令和6年3月1日から戸籍の広域交付制度が始まります!
1.戸籍の広域交付制度とは
最近各自治体からこのような案内がされていることをご存じでしょうか。
戸籍の広域交付制度(以下「本制度」と言います)という字面ではぴんと来ないかもしれませんが、平たく言うとお住まいの(住所地の)市役所の窓口で戸籍謄本を請求できるようになります。また近い親族の戸籍も請求することができます。
2.相続登記の義務化
本制度の運用が始まる背景には相続登記の義務化があります。
煩雑な相続手続きを少しでも簡略化するために、公的な資料の請求を簡単にしようという狙いがあるのでしょう。
3.本制度のメリット
今までは複数の自治体宛てに戸籍の取り寄せが必要だったところ、手近な役所の窓口だけで済ませられるようになるので、時間的、費用的に、遥かに経済的です。

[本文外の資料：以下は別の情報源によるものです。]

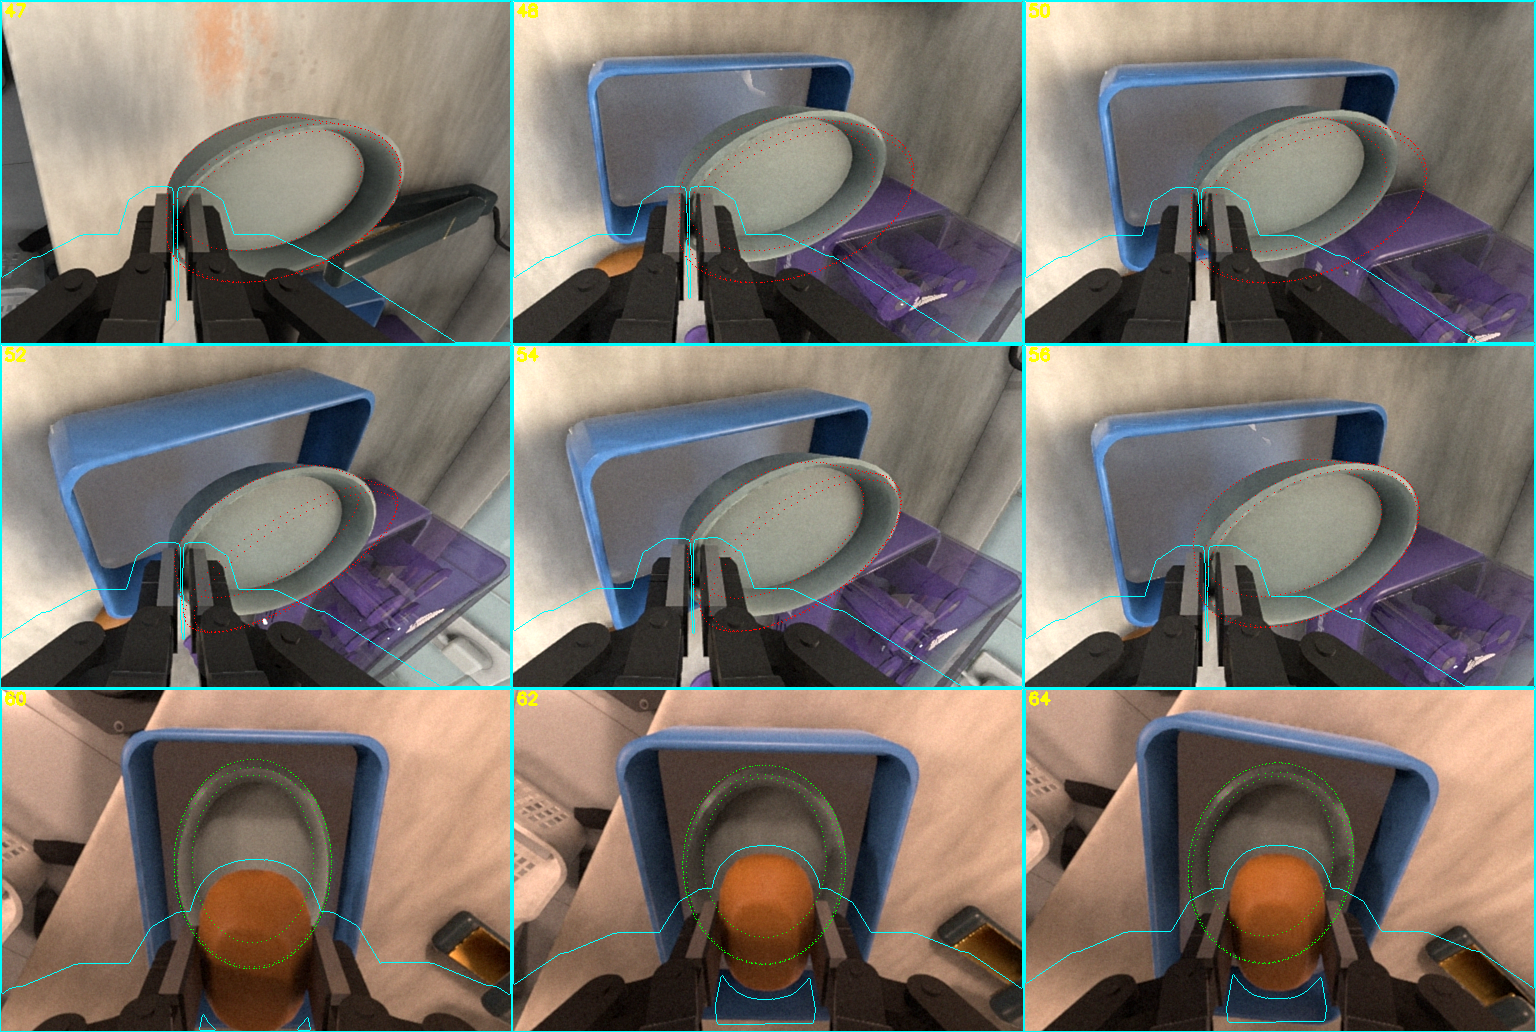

また弁護士や司法書士など代理人はこの制度を利用できないので、弁護士や司法書士に戸籍請求業務を任せるよりも、手早く安価に取得できる場合があります。
4.本制度の限界
ただし請求できる範囲は、直系尊属(両親・祖父母等)・直系卑属(子・孫等)と配偶者(妻・夫)のものに限ります。
図を見ていただくとわかるように、ご兄弟やその家族の戸籍を請求することができません。
プライバシーの観点、あるいは相続人同士利害が対立していることもあり得るので、そういった懸念から限定されているのかもしれません。
5.弁護士事務所として
本制度の運用が始まって、何か変わるでしょうか。
当事務所では、費用の節約の為に住民票や戸籍謄本の取得をお願いする場合があるので、よりスムーズに手続きを進められるようになるでしょう。
もっとも従来通り煩雑な戸籍の取得業務含めて、全てを当事務所に委任することも可能です。
とりあえずは今後の運用を見守っていく所存です。
以上、お目通しいただきありがとうございました。